Così il piccolo circo di Max Medici verrà fagocitato e Dumbo diventerà il numero di punta dello spettacolo allestito nel Colosseum, la grande arena di Dreamland, e farà da spalla comica all’affascinante artista e trapezista francese Colette (Eva Green). Gli sviluppi delle dinamiche della famiglia Farrel e le conseguenze sul circo Medici e sull’impresa Dreamland – sotto ricatto finanziario del banchiere J. Griffin Remington (Alan Arkin) – non ve li raccontiamo perché porteranno con i loro intrecci al finale.
E allora: perché il Dumbo di Tim Burton è un paradosso, forse inconsapevolmente (?) antidisneyano? Perché gli animali non sono più i protagonisti assoluti, come succedeva nel cartoon; lo sono, invece, gli umani e sono loro (soprattutto la ragazzina Milly: il personaggio è un po’ antipatico e petulante ma la faccia della giovane attrice è davvero intrigante) a indicare la via del riscatto a Dumbo (di nuovo, credere soprattutto in sé stessi, senza l’aiuto di amuleti magici, come la piuma che fa starnutire l’elefantino e innesca il volo).

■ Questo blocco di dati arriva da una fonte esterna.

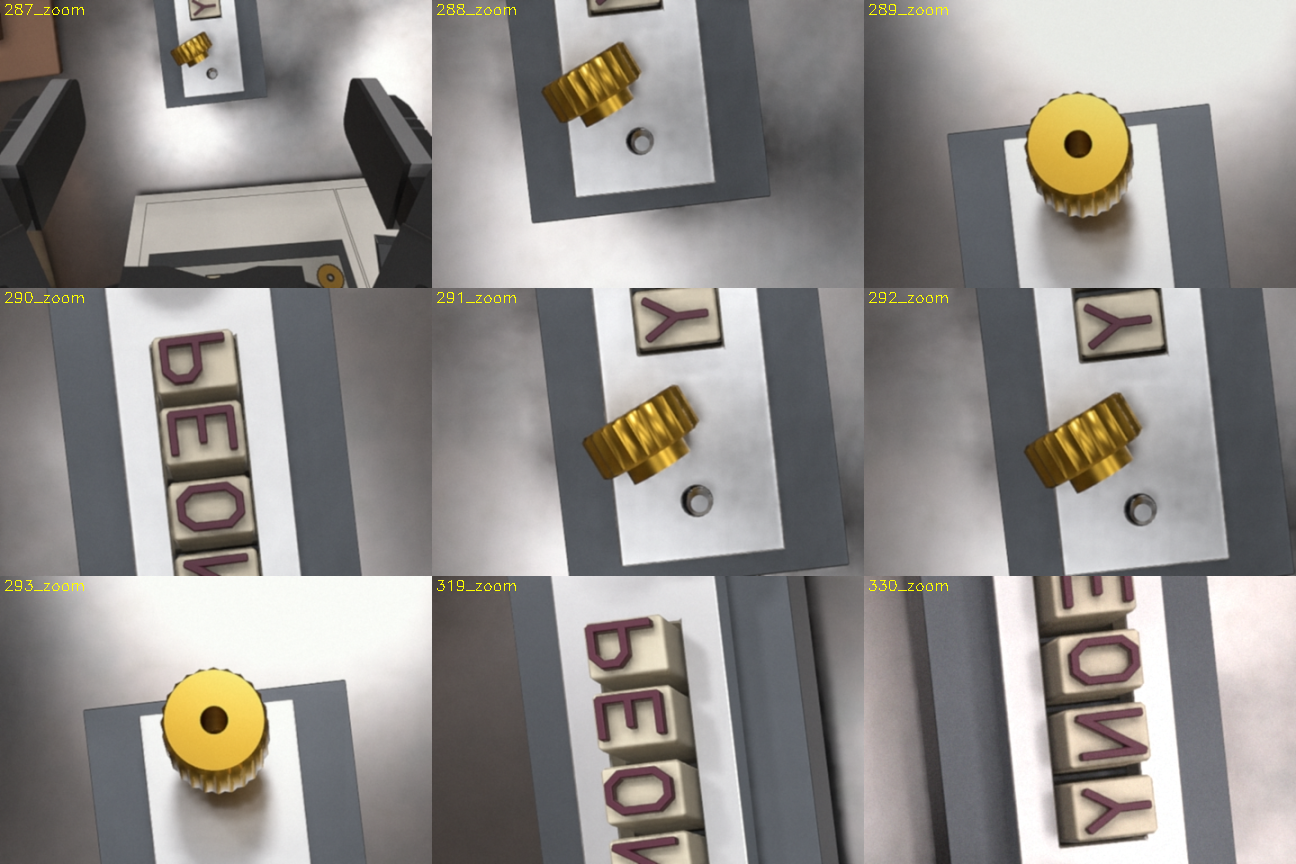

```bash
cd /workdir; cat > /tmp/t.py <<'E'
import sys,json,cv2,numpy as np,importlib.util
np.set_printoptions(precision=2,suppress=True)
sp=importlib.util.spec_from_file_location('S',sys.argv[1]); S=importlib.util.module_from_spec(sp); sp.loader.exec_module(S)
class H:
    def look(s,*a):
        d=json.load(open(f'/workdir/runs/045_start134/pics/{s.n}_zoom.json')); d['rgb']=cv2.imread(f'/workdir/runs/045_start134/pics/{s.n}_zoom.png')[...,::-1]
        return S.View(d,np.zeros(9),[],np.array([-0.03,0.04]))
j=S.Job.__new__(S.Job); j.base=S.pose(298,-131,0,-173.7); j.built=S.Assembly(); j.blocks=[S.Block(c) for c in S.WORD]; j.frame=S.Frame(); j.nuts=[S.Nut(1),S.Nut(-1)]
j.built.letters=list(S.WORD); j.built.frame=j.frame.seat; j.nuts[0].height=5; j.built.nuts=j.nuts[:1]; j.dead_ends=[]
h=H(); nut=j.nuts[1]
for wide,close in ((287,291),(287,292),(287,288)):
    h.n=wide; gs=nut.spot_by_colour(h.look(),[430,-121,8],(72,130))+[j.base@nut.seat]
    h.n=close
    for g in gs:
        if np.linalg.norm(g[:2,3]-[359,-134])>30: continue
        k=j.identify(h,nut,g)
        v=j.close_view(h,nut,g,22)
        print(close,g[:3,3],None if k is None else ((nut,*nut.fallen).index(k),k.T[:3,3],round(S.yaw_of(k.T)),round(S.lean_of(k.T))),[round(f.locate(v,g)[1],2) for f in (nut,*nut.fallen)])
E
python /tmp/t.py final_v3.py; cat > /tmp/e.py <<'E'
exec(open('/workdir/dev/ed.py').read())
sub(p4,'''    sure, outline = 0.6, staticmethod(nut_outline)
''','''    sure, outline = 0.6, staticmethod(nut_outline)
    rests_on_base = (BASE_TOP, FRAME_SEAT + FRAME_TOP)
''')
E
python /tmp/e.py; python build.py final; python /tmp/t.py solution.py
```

Perché mentre Disney antropomorfizzava tutto, Burton si fa paladino di un’animalità pienamente liberata dagli uomini e restituita a se stessa, come si vedrà nel finale. E poi perché Dreamland con le giostre, gli avveniristici toboga, i padiglioni da fiera e le tante attrazioni, più che al Luna Park di Coney Island fa pensare al parco a tema di Disneyland: alla città che costruì i sogni di chi li aveva sognati, cioè Walt Disney.
E il malizioso Tim Burton, nel finale – attenzione piccolo spoiler! – la fa rovinare facendo simbolicamente cadere dall’insegna sull’ingresso di Dreamland proprio la lettera «D»: come l’iniziale di Disney e di Dumbo. Insomma, come a dire: nulla si crea, nulla si distrugge, tutto si trasforma.